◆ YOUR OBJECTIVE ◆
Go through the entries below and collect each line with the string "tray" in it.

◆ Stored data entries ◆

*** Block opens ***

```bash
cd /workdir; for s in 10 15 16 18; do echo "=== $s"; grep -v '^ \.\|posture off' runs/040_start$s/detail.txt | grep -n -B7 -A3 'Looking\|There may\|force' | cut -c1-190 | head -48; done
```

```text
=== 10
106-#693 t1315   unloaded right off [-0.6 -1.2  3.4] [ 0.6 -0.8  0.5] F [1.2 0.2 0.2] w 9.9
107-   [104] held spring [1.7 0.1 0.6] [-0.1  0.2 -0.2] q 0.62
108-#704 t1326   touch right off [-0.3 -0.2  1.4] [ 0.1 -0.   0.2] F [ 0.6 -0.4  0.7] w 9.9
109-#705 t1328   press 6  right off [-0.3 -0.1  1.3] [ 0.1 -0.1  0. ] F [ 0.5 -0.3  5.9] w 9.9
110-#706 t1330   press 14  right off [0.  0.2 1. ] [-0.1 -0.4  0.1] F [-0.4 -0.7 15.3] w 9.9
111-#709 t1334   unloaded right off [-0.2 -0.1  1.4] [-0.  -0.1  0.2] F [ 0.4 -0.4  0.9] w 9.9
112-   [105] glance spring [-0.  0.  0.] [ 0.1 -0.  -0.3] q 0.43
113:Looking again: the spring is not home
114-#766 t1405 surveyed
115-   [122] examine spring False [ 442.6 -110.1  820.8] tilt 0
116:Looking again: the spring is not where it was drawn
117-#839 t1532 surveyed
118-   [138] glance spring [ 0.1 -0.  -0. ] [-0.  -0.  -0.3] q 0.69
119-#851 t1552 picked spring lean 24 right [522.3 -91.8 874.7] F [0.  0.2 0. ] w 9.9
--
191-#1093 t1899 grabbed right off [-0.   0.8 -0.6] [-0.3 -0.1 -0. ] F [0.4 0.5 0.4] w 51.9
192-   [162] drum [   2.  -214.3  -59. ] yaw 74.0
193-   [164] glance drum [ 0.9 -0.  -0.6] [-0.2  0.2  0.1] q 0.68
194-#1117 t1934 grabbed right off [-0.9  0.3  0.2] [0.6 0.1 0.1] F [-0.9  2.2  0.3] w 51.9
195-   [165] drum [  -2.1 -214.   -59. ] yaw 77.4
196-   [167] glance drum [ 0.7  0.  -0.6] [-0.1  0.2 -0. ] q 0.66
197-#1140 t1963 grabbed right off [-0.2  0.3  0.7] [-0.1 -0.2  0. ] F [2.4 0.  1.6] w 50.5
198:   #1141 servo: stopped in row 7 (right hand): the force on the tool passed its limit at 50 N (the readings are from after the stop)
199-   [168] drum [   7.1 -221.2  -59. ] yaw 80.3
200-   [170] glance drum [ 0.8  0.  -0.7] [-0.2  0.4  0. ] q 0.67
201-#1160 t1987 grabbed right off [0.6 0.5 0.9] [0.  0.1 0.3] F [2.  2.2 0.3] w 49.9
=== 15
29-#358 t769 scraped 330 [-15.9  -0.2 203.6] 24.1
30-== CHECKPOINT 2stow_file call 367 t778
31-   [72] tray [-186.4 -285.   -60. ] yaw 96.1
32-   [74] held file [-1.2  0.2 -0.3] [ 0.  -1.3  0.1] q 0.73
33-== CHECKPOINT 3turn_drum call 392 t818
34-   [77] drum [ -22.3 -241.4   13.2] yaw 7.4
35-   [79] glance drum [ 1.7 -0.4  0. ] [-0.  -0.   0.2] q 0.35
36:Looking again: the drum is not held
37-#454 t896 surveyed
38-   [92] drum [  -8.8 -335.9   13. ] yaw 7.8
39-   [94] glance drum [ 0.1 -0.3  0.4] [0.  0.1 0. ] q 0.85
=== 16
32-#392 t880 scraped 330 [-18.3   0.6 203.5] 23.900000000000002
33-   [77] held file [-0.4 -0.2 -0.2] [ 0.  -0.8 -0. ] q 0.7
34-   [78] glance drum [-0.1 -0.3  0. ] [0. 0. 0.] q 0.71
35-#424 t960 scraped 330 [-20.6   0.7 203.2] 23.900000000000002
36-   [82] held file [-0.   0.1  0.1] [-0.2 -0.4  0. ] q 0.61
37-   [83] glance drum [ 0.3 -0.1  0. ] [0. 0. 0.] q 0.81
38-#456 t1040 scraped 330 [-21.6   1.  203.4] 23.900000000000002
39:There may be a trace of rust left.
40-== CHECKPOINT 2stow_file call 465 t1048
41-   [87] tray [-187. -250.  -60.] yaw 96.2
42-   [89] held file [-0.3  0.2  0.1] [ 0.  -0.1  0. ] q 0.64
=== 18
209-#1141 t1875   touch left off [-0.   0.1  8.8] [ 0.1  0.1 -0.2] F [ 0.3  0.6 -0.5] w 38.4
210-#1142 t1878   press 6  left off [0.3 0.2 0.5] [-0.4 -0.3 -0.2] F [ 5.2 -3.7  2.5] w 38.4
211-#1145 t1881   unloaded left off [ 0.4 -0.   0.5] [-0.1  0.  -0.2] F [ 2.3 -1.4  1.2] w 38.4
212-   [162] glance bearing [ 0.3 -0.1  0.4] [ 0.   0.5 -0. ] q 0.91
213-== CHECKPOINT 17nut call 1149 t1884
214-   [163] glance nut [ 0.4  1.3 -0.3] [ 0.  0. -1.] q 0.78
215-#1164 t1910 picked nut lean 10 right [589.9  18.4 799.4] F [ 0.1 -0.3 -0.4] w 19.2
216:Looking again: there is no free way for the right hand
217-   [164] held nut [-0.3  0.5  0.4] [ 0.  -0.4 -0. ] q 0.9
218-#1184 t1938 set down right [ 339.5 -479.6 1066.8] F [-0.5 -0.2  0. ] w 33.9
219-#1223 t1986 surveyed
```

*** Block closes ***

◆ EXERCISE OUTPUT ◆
31-   [72] tray [-186.4 -285.   -60. ] yaw 96.1
41-   [87] tray [-187. -250.  -60.] yaw 96.2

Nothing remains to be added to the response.